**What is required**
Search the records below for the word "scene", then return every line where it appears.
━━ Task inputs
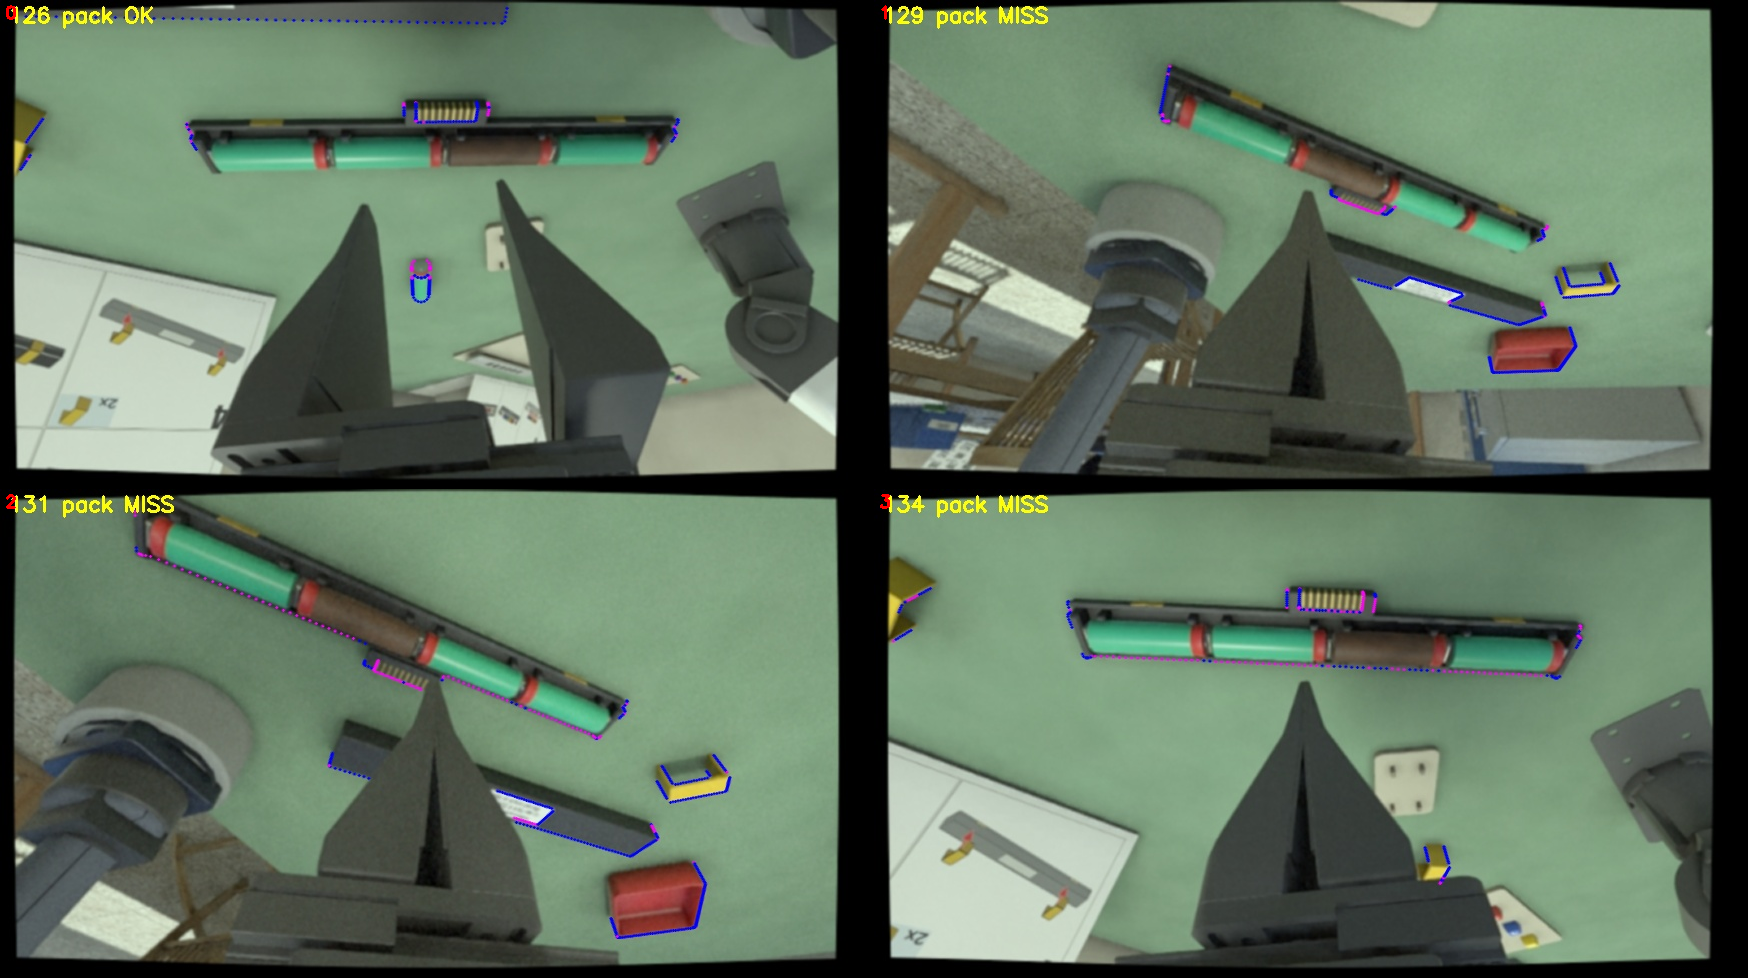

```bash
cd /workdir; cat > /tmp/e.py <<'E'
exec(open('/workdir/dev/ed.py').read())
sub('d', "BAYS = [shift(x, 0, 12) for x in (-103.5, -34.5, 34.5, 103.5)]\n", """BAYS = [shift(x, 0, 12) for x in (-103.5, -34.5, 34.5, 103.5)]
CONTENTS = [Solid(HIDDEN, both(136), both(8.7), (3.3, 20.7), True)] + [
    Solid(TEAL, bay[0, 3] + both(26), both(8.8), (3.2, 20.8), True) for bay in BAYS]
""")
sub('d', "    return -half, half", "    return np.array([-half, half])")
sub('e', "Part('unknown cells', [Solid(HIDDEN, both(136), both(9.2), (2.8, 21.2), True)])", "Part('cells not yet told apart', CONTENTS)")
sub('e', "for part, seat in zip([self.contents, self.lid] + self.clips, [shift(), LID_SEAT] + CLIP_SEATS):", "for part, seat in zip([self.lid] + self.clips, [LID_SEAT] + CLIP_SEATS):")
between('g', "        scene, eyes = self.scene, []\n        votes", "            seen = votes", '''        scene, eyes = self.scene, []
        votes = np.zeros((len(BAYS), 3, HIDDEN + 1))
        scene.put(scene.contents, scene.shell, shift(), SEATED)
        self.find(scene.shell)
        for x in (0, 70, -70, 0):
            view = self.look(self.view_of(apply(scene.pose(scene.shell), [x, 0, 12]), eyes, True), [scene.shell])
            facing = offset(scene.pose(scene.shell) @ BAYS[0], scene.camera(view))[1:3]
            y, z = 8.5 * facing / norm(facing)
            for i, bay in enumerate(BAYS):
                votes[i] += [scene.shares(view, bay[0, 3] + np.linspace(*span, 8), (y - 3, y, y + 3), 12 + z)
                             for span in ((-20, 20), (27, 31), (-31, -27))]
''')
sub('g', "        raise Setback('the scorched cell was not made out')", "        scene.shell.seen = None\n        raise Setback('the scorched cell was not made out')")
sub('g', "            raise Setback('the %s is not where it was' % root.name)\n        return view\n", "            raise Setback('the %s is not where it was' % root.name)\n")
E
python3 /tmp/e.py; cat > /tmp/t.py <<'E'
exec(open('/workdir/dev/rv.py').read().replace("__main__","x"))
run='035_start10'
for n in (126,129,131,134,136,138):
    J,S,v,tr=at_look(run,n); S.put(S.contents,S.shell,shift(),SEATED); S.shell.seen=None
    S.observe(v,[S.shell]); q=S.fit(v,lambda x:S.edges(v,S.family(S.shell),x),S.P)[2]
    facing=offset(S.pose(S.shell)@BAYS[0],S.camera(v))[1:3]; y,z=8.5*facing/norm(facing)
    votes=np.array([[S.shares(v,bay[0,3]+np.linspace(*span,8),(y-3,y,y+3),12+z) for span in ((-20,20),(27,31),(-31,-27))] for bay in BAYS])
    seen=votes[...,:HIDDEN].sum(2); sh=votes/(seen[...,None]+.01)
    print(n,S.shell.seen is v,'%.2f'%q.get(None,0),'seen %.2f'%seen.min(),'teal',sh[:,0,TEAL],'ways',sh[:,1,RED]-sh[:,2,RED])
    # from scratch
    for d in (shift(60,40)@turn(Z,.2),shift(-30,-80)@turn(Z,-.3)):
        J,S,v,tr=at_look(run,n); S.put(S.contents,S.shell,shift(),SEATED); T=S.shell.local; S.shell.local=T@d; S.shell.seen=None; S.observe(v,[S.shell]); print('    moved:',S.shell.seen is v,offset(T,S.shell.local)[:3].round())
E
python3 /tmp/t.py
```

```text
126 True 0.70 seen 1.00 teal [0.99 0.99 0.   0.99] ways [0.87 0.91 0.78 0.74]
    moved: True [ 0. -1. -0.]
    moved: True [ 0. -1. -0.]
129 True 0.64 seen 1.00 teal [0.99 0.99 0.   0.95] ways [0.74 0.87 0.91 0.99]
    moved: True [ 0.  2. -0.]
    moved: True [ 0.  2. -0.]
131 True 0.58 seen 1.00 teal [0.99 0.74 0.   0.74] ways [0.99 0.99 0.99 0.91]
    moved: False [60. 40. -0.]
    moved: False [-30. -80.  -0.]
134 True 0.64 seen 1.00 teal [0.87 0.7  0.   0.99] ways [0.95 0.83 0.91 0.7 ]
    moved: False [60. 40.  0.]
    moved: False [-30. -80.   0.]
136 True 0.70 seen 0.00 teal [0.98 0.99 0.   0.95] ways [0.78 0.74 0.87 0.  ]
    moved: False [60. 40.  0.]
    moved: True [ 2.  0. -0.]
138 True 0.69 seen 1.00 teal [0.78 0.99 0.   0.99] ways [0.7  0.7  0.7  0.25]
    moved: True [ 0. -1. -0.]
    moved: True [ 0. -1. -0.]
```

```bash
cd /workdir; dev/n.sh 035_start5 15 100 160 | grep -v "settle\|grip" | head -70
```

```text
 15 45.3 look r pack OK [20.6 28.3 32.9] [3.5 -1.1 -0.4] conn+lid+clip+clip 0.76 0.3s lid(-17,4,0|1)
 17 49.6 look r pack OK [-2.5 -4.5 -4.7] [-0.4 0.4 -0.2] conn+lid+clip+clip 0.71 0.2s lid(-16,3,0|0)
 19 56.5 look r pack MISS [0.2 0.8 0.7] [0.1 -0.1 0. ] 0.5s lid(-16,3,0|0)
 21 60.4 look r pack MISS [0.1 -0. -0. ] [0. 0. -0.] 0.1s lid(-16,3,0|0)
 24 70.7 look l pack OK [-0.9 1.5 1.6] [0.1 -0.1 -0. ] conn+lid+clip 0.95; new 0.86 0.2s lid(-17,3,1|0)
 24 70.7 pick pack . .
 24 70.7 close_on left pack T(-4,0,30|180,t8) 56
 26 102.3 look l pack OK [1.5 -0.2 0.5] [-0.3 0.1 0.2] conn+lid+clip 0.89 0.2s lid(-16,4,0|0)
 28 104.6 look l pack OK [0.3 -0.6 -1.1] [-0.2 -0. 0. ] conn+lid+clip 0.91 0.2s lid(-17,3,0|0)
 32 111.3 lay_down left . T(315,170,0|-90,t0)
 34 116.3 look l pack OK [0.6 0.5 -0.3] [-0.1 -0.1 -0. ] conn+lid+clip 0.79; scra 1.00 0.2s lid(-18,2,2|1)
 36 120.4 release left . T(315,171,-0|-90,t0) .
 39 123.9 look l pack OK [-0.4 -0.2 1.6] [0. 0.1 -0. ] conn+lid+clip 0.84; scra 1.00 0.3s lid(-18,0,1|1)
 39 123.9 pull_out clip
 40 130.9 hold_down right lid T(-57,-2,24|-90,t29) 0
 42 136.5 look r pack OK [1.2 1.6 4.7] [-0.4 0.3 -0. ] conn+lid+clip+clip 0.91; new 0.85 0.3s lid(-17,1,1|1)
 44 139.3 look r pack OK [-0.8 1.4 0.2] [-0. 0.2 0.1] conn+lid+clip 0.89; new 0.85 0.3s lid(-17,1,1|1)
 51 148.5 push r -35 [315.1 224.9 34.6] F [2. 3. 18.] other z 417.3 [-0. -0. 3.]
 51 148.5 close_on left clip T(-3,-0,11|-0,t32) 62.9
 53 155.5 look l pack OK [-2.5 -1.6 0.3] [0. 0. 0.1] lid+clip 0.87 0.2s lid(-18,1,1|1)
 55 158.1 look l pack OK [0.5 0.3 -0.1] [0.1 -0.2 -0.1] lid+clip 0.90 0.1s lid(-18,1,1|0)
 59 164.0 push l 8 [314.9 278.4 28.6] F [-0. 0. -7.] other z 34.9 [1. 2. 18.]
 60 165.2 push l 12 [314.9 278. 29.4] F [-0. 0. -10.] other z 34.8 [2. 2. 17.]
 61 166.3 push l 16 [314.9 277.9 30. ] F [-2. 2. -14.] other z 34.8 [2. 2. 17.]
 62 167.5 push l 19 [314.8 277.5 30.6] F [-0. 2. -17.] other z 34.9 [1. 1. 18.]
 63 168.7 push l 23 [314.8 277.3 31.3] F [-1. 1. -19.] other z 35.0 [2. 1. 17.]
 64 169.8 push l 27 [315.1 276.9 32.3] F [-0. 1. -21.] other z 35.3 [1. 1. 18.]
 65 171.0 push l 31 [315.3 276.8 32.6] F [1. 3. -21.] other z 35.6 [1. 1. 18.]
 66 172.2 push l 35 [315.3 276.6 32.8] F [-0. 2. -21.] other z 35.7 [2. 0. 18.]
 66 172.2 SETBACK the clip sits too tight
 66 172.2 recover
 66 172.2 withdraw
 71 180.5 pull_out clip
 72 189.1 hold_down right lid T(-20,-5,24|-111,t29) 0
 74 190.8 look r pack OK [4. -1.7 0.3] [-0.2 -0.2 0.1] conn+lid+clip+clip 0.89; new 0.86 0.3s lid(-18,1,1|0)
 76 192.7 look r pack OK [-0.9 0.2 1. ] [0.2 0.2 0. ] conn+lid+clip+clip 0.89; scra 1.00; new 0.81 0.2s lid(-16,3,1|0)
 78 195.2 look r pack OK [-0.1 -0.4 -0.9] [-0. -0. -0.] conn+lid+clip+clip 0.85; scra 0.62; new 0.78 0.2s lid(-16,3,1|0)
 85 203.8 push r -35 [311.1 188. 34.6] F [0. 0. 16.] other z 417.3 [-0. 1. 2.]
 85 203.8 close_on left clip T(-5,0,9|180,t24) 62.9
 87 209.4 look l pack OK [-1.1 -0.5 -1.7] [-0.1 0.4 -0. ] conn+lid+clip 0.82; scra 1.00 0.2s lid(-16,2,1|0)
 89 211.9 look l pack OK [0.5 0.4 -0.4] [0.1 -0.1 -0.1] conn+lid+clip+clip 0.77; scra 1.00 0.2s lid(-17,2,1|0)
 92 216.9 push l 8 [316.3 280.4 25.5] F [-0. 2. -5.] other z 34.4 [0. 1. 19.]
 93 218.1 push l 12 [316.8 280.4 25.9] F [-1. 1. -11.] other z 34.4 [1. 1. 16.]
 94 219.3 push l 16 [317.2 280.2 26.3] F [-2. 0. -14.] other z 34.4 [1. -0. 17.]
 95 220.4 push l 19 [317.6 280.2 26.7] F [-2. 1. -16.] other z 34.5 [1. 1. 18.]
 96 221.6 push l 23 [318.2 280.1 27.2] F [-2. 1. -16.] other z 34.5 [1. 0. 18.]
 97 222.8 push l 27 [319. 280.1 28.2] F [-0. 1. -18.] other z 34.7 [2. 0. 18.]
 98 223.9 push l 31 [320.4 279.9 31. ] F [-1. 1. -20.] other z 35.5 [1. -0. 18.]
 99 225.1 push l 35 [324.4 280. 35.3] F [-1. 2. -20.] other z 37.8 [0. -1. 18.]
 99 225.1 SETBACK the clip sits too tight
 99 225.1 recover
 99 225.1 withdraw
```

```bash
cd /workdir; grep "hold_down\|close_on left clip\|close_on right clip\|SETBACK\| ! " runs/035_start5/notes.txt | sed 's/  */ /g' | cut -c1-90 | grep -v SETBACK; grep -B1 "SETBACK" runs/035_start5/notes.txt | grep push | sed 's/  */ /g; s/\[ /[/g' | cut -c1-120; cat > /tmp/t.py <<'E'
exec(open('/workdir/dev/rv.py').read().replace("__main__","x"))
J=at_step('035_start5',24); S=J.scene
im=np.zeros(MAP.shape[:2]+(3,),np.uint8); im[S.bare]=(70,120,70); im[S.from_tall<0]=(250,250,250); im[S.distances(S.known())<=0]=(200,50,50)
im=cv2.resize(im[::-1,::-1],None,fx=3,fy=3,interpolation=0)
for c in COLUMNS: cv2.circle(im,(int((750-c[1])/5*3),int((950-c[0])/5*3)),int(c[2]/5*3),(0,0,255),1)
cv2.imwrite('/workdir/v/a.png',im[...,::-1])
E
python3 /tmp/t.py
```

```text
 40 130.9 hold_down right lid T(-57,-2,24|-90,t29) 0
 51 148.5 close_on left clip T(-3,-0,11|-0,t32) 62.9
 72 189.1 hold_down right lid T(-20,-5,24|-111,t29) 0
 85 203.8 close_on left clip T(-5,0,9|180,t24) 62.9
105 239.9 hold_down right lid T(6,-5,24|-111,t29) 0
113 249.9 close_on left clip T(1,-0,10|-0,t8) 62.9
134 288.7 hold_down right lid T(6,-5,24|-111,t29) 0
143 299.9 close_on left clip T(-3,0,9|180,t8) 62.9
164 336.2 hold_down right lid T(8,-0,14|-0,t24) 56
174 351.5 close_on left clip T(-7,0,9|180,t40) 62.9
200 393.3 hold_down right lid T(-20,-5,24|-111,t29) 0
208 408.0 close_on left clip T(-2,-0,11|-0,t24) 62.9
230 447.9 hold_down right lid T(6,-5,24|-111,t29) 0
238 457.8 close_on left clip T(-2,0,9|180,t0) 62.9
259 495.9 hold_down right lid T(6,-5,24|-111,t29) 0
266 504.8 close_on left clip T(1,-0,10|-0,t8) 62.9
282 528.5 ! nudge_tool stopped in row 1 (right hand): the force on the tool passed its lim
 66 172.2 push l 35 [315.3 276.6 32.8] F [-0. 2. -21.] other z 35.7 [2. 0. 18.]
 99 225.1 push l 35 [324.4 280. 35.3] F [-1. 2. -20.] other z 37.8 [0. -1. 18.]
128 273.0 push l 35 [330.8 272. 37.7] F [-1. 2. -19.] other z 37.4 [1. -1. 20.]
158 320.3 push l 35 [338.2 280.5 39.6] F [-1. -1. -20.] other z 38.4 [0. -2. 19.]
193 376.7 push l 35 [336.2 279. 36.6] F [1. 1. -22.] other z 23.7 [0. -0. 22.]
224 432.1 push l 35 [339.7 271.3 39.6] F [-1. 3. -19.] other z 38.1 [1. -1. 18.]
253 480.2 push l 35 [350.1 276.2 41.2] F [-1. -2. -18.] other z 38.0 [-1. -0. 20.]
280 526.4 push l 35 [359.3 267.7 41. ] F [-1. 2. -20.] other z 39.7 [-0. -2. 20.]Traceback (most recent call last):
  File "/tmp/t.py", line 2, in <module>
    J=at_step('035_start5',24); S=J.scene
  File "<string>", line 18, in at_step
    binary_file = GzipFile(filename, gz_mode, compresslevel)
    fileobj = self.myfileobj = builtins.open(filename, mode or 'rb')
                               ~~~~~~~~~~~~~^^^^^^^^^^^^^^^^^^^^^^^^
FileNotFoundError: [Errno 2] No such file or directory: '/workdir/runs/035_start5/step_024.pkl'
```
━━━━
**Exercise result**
between('g', "        scene, eyes = self.scene, []\n        votes", "            seen = votes", '''        scene, eyes = self.scene, []
        scene.put(scene.contents, scene.shell, shift(), SEATED)
        self.find(scene.shell)
            view = self.look(self.view_of(apply(scene.pose(scene.shell), [x, 0, 12]), eyes, True), [scene.shell])
            facing = offset(scene.pose(scene.shell) @ BAYS[0], scene.camera(view))[1:3]
                votes[i] += [scene.shares(view, bay[0, 3] + np.linspace(*span, 8), (y - 3, y, y + 3), 12 + z)
sub('g', "        raise Setback('the scorched cell was not made out')", "        scene.shell.seen = None\n        raise Setback('the scorched cell was not made out')")
J=at_step('035_start5',24); S=J.scene
    J=at_step('035_start5',24); S=J.scene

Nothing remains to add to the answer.